La crise sanitaire, qui rythme le quotidien des populations du monde entier depuis maintenant un an, implique d’adopter des comportements précis et d’accepter les contraintes et consignes dictées à l’échelle nationale. Du confinement à l’autodiscipline, en passant par le couvre-feu, chaque pays réagit à sa manière.

Ces problématiques sont aujourd’hui grandement liées à d’autres enjeux, climatiques et sociaux entre autres, dont les citoyennes et citoyens s’emparent à une échelle individuelle. Et cela à travers de nombreuses actions et initiatives, notamment par la mise en place d’une forme d’autodiscipline, qui peut, pour certaines personnes, devenir une réelle charge mentale. Finalement, l’aménagement urbain ne pourrait-il pas être un soutien ? Comment intégrer ce nouvel enjeu au sein de nos villes ?

L’autodiscipline se définit par un ensemble de règles qu’un individu applique à soi-même, par ses propres moyens et sans intervention d’une personne tierce. Elle entraîne naturellement certains comportements, voire des actions concrètes, relatives à des thématiques très variées. Elle se manifeste, par exemple, chez des personnes engagées contre le changement climatique, décidant de contribuer, à une échelle individuelle, à la transition de nos villes. Elle est également mise en place, depuis maintenant de nombreux mois, par des personnes soucieuses de lutter contre la propagation de la Covid19. Bien que l’autodiscipline incarne parfois une forme de choix et de liberté pour une catégorie de personnes, elle peut tout autant être assimilée à une forme de moralisation, de culpabilité, voire de charge mentale supplémentaire pour d’autres.

L’autodiscipline : liberté individuelle ou nouvelle contrainte urbaine ?

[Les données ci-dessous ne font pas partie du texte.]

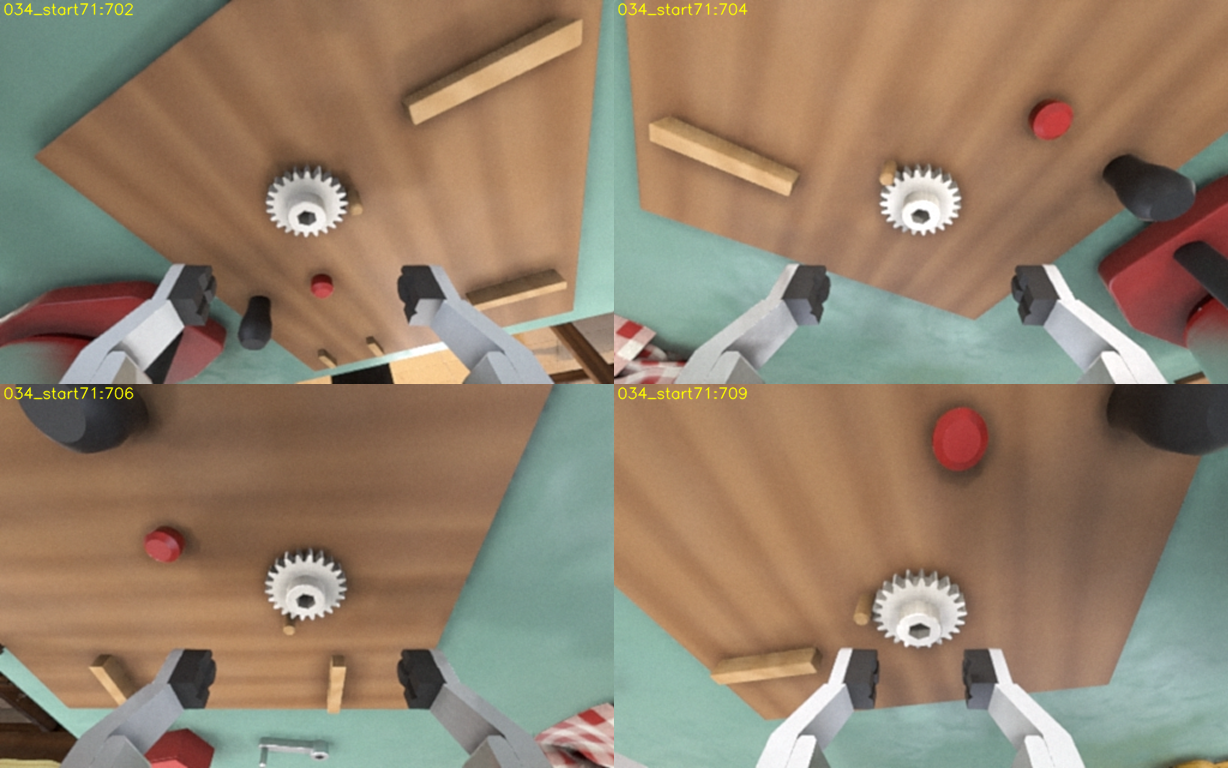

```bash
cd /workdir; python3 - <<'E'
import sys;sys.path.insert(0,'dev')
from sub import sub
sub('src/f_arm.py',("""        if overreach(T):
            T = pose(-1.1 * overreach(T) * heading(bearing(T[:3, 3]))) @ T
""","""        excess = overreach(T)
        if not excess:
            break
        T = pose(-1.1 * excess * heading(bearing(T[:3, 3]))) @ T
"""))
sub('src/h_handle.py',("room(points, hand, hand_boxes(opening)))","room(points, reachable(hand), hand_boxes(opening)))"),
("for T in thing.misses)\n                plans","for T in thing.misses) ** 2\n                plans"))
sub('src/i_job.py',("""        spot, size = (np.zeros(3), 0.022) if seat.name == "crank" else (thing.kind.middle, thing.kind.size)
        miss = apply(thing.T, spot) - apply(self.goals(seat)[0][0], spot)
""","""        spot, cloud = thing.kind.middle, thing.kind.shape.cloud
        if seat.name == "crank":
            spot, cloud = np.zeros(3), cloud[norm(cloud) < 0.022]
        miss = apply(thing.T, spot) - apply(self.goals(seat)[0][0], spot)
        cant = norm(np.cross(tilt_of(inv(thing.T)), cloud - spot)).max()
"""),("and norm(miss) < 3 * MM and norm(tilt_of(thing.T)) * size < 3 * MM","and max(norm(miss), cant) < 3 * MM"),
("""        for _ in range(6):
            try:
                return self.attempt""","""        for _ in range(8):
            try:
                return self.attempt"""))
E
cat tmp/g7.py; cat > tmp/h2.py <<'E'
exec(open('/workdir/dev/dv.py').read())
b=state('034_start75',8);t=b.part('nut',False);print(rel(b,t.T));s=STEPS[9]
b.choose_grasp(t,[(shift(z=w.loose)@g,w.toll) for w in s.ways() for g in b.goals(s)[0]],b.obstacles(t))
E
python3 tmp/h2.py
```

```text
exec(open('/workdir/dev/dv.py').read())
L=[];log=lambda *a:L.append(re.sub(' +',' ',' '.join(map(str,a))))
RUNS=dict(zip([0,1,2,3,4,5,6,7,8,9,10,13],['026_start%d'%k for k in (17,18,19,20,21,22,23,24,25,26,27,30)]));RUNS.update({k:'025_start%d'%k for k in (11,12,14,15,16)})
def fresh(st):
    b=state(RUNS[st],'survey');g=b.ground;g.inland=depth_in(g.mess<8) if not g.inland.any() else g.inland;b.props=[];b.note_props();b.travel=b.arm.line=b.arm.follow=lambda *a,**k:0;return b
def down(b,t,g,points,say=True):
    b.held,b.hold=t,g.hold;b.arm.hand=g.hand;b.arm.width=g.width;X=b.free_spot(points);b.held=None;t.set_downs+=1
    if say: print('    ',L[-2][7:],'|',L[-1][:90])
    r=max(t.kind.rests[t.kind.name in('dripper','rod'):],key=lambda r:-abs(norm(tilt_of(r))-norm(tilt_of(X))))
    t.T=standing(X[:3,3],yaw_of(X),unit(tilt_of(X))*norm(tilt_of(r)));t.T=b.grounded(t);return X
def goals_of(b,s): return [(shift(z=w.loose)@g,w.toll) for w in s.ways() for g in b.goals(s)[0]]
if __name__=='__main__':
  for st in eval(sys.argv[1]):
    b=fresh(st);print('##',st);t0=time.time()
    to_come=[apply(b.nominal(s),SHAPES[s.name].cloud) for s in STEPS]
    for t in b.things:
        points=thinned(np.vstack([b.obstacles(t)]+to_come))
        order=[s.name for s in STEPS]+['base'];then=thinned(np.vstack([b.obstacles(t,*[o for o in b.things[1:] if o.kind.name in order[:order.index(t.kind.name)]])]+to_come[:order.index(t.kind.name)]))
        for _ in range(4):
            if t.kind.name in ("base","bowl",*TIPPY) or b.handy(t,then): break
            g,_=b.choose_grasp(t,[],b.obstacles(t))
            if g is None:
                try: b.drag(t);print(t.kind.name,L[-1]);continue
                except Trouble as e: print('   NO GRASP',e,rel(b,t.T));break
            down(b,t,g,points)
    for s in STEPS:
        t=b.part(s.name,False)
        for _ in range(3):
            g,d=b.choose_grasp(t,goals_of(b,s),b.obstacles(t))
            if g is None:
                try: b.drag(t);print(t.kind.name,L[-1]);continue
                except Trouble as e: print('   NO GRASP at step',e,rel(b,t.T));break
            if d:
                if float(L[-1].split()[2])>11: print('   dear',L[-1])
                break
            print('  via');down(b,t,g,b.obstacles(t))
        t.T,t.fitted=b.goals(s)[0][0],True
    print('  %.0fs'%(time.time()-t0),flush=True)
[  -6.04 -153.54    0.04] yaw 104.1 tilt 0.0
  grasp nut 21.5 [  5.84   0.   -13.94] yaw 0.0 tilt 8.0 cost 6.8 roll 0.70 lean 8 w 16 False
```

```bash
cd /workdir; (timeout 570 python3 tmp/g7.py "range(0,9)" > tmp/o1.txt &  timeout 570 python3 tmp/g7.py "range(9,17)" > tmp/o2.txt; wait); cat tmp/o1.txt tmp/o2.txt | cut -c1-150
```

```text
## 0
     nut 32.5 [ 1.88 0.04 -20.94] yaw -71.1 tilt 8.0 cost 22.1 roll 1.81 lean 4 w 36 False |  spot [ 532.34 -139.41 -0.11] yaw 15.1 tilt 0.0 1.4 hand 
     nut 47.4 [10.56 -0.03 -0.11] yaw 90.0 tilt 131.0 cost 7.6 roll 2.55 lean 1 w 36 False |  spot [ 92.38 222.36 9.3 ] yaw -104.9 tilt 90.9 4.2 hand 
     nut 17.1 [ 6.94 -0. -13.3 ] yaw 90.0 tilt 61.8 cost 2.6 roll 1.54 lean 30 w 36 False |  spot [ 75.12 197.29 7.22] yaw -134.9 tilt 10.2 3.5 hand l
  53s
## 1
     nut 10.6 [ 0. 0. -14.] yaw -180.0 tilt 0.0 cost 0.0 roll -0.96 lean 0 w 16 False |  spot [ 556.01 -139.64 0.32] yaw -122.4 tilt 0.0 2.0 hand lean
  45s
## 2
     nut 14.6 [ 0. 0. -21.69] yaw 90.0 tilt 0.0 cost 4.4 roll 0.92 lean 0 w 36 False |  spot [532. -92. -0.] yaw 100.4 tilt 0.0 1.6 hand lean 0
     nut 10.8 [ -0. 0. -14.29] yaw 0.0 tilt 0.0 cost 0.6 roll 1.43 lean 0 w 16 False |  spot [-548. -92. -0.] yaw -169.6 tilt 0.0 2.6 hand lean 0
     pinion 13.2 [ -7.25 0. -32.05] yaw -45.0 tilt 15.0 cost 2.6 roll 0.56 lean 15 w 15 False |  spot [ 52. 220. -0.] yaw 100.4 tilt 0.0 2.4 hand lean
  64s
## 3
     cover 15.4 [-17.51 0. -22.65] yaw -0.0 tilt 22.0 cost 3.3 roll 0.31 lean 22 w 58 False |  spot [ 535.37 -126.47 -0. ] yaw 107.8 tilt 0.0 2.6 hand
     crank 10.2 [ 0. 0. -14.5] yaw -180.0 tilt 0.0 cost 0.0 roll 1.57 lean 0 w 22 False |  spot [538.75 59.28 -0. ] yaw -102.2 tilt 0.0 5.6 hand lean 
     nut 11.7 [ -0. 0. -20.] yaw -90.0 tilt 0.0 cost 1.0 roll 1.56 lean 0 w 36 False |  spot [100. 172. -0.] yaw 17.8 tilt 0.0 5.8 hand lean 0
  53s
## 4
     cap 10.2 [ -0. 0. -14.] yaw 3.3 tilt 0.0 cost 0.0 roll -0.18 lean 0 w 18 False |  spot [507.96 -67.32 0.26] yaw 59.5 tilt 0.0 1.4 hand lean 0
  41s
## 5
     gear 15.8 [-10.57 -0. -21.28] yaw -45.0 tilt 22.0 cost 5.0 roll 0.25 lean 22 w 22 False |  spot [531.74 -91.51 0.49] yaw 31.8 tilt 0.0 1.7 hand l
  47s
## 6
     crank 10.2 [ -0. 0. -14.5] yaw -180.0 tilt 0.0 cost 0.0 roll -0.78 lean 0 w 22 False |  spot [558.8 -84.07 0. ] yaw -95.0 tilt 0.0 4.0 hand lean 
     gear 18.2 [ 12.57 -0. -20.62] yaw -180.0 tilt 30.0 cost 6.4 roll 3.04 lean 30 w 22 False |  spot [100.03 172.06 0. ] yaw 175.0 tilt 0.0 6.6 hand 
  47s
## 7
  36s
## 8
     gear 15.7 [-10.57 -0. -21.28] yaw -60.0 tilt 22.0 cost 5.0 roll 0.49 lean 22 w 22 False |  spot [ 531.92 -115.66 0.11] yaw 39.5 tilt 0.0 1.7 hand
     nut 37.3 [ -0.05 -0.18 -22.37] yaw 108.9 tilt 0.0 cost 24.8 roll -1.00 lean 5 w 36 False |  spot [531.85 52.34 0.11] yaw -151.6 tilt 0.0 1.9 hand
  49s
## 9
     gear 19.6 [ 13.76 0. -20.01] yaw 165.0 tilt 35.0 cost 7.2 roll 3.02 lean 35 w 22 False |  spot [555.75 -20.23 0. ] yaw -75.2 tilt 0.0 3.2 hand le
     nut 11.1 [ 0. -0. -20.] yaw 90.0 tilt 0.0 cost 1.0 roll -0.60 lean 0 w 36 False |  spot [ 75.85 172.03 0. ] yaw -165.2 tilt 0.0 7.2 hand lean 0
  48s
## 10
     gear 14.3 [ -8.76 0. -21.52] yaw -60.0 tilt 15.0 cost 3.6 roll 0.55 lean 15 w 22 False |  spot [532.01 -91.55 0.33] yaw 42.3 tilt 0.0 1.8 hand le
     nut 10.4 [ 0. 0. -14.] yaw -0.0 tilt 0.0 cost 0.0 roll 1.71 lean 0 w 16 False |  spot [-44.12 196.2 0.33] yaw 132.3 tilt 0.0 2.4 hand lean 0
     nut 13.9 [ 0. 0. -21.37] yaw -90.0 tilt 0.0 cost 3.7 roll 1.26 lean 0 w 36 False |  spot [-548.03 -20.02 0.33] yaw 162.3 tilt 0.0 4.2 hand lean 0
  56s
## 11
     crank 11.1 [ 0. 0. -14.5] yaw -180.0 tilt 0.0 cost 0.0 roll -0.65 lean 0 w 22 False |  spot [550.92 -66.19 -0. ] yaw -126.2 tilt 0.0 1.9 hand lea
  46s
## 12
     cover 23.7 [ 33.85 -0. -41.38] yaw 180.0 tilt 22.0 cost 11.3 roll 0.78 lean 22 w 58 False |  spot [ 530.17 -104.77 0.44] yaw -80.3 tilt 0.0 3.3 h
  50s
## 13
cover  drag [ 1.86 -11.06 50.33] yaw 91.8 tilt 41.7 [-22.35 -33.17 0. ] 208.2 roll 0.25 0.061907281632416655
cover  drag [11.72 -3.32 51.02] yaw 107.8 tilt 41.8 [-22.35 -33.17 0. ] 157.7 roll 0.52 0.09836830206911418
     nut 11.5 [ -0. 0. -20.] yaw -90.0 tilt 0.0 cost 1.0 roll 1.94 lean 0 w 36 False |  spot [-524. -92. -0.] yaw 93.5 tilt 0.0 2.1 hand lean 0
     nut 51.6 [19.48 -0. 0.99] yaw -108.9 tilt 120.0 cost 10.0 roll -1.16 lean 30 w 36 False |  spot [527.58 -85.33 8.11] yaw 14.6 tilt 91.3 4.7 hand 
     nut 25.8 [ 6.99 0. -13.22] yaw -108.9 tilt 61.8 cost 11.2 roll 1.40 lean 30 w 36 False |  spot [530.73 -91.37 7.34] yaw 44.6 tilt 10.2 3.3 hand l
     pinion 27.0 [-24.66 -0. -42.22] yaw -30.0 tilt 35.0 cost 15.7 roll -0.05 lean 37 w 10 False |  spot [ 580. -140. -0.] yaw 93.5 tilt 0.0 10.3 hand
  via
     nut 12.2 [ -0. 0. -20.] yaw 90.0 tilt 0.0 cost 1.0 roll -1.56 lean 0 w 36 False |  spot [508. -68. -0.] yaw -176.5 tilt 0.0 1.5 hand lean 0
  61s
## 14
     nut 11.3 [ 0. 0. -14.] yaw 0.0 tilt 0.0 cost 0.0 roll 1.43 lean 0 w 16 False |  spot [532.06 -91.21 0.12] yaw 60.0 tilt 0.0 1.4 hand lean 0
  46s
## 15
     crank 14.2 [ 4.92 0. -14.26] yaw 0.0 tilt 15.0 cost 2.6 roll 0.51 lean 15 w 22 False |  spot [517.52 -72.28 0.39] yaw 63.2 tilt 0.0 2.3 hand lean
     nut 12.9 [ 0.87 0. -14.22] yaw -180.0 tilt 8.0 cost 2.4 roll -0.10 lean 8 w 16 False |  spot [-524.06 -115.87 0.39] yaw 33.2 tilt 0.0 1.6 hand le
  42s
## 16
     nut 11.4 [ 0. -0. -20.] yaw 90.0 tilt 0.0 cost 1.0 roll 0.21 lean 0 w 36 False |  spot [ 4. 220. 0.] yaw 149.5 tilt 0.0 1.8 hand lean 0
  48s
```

Pour un grand nombre de personnes, l’autodiscipline représente avant tout un moyen, un outil, pour réagir individuellement, et généralement localement, à une problématique bien plus globale. Que cela soit lié à la situation sanitaire que nous sommes collectivement en train de vivre, au changement climatique qui imprègne nos territoires depuis bien des années, ou à la crise sociale que traversent de multiples populations, l’autodiscipline se révèle être aujourd’hui une manière de s’engager, voire même de militer. Et dans cette logique, c’est tout une dynamique urbaine, de participation à la vie et à la transformation de la ville qui est enclenchée.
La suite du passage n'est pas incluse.